Intraoperative predictors of appendiceal abnormalities in patients with mucinous ovarian neoplasms.

作者信息

Lavecchia Melissa, Dubey Anisha, Jimenez Waldo, Reade Clare J, Salehi Amir, Yang Ilun, Eiriksson Lua R

机构信息

Division of Gynecologic Oncology, Department of Obstetrics and Gynecology, McMaster University, Hamilton, Ontario, Canada.
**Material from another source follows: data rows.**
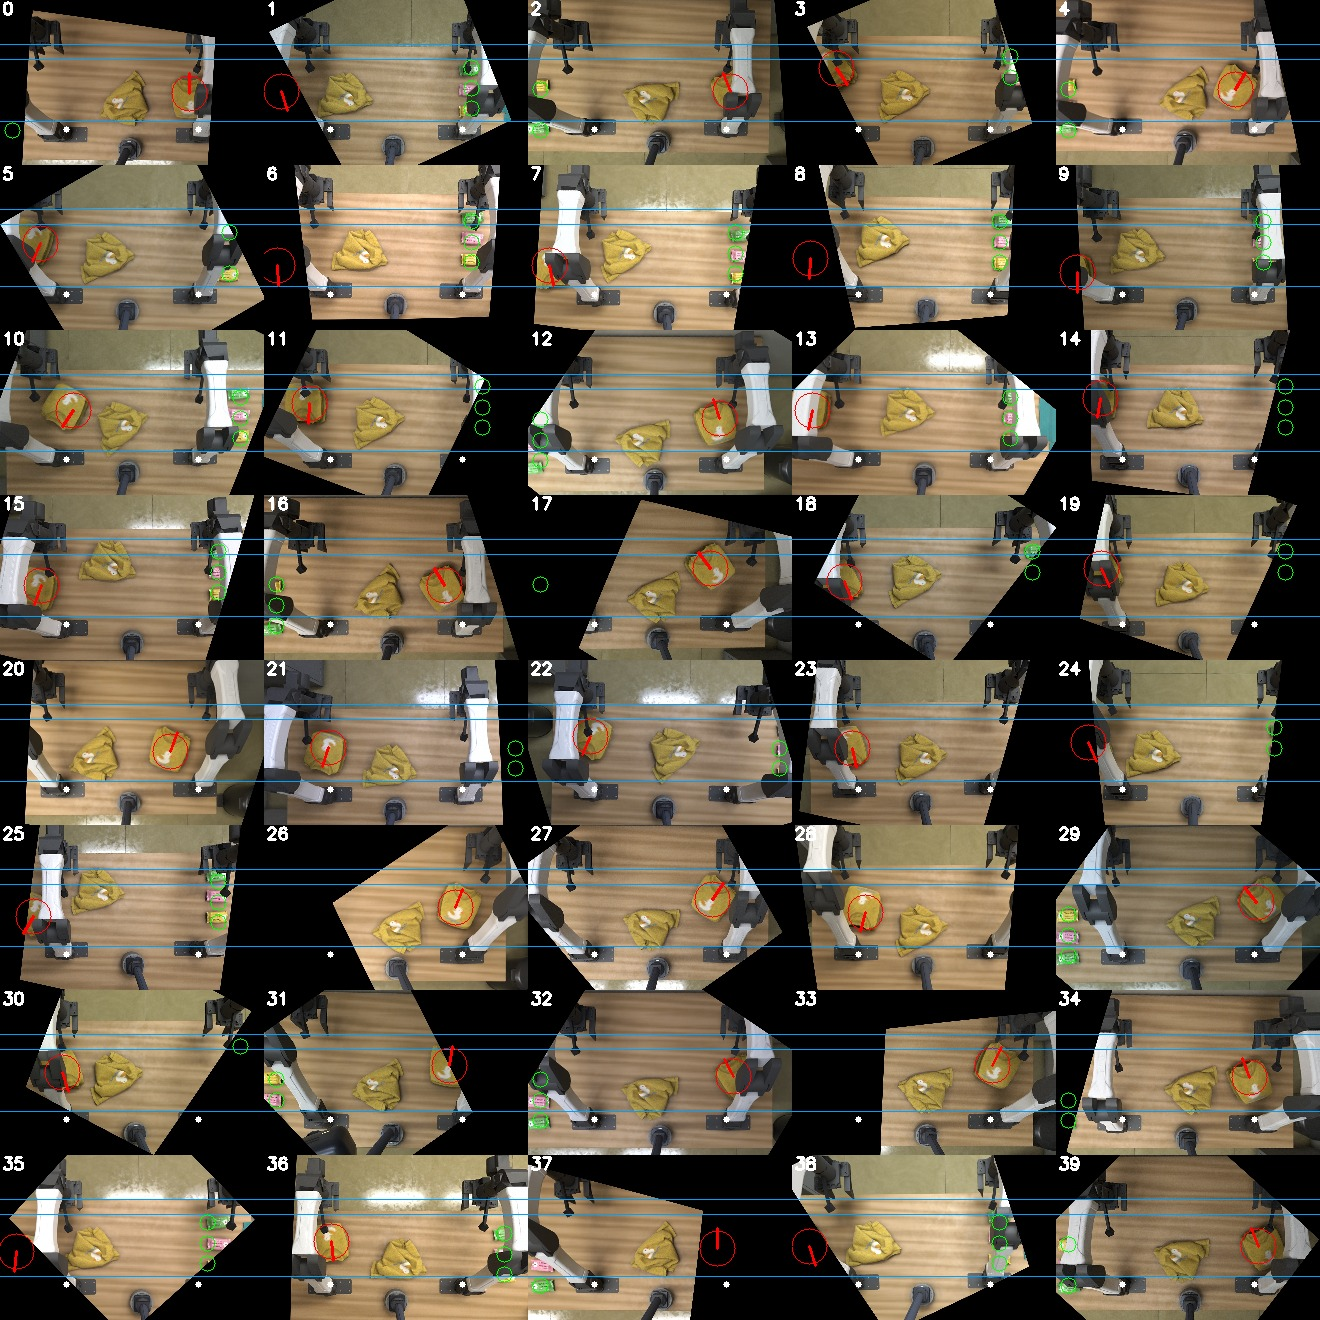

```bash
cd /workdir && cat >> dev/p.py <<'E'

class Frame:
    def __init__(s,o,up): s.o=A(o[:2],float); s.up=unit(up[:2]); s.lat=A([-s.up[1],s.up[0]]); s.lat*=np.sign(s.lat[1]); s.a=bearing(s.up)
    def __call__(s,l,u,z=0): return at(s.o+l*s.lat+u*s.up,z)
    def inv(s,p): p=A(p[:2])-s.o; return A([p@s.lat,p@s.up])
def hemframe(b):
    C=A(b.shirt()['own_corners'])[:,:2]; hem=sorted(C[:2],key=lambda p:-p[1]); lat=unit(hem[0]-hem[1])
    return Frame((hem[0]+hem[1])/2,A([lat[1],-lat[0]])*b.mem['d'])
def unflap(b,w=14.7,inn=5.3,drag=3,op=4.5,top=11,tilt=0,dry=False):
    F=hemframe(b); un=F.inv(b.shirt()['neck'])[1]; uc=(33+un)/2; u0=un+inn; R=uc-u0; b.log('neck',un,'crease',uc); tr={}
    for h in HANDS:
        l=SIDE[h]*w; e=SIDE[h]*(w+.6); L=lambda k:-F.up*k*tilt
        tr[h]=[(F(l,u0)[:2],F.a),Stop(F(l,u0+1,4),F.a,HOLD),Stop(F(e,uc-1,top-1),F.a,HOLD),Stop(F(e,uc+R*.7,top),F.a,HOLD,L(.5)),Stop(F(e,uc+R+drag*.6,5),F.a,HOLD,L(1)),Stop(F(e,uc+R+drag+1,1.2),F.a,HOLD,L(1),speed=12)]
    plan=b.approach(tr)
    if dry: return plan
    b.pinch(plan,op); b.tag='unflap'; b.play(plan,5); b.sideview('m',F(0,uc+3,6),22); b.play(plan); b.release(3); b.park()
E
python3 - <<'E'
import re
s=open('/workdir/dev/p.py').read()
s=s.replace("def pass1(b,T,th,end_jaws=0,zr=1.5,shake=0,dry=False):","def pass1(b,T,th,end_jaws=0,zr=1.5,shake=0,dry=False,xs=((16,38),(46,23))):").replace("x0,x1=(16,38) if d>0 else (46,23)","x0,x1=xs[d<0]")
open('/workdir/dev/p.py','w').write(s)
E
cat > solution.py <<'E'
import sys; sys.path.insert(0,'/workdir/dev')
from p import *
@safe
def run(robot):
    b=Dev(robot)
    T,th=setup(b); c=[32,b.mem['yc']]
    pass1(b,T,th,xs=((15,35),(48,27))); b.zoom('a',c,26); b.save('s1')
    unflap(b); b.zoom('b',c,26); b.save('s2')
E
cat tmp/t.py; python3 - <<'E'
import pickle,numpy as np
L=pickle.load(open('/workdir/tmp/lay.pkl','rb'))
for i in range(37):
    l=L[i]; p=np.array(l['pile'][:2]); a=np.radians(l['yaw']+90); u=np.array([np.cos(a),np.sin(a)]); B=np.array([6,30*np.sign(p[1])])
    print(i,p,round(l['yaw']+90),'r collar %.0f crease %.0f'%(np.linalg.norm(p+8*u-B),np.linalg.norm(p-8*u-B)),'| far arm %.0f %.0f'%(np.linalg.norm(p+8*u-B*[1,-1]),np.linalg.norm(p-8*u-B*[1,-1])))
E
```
Juravinski Hospital & Cancer Centre, Hamilton Health Sciences, Hamilton, Ontario, Canada.

出版信息

Int J Gynaecol Obstet. 2024 Jan;164(1):249-254. doi: 10.1002/ijgo.15008. Epub 2023 Jul 24.

Abstract

OBJECTIVE

To evaluate intraoperative factors predicting appendiceal pathology during gynecologic oncology surgery for suspected mucinous ovarian neoplasms.

METHODS

We conducted a retrospective study on 225 patients with mucinous ovarian neoplasms who underwent surgery for an adnexal mass with concurrent appendectomy between 2000 and 2018. Regression analyses were used to evaluate intraoperative factors, such as frozen section of the ovarian mass and surgeon's impression of the appendix in predicting appendiceal pathology.

RESULTS

Most patients (77.8%) had a normal appendix on final pathology. Abnormal appendix cases (n = 26) included: metastasis from high-grade adenocarcinoma of the ovary (n = 1), neuroendocrine tumor of the appendix (n = 4), and low-grade appendiceal mucinous neoplasms (n = 26; 23 associated with a mucinous ovarian adenocarcinoma, 2 with a benign mucinous ovarian cystadenoma, and 1 with a borderline mucinous ovarian tumor). Combining normal intraoperative appearance of the appendix with benign or borderline frozen section yielded a negative predictive value of 85.1%, with 14.9% of patients being misclassified, and 6.0% having a neuroendocrine tumor or low-grade appendiceal neoplasm.

CONCLUSION

Benign or borderline frozen section of an ovarian mucinous neoplasm and normal appearing appendix have limited predictive value for appendiceal pathology. Appendectomy with removal of the mesoappendix should be considered in all cases of mucinous ovarian neoplasm, regardless of intraoperative findings.

摘要

目的

评估在妇科肿瘤手术中,针对疑似黏液性卵巢肿瘤患者,预测阑尾病理情况的术中因素。

方法

我们对2000年至2018年间因附件肿块并行阑尾切除术而接受手术的225例黏液性卵巢肿瘤患者进行了一项回顾性研究。采用回归分析来评估术中因素,如卵巢肿块的冰冻切片以及外科医生对阑尾的印象,以预测阑尾病理情况。

结果

大多数患者(77.8%)最终病理显示阑尾正常。阑尾异常病例(n = 26)包括:卵巢高级别腺癌转移(n = 1)、阑尾神经内分泌肿瘤(n = 4)以及低级别阑尾黏液性肿瘤(n = 26;其中23例与黏液性卵巢腺癌相关,2例与良性黏液性卵巢囊腺瘤相关,1例与交界性黏液性卵巢肿瘤相关)。将阑尾术中外观正常与良性或交界性冰冻切片结果相结合,阴性预测值为85.1%,14.9%的患者被错误分类,6.0%的患者患有神经内分泌肿瘤或低级别阑尾肿瘤。

结论

卵巢黏液性肿瘤的良性或交界性冰冻切片以及外观正常的阑尾对阑尾病理的预测价值有限。对于所有黏液性卵巢肿瘤病例,无论术中发现如何,均应考虑行阑尾切除术并切除阑尾系膜。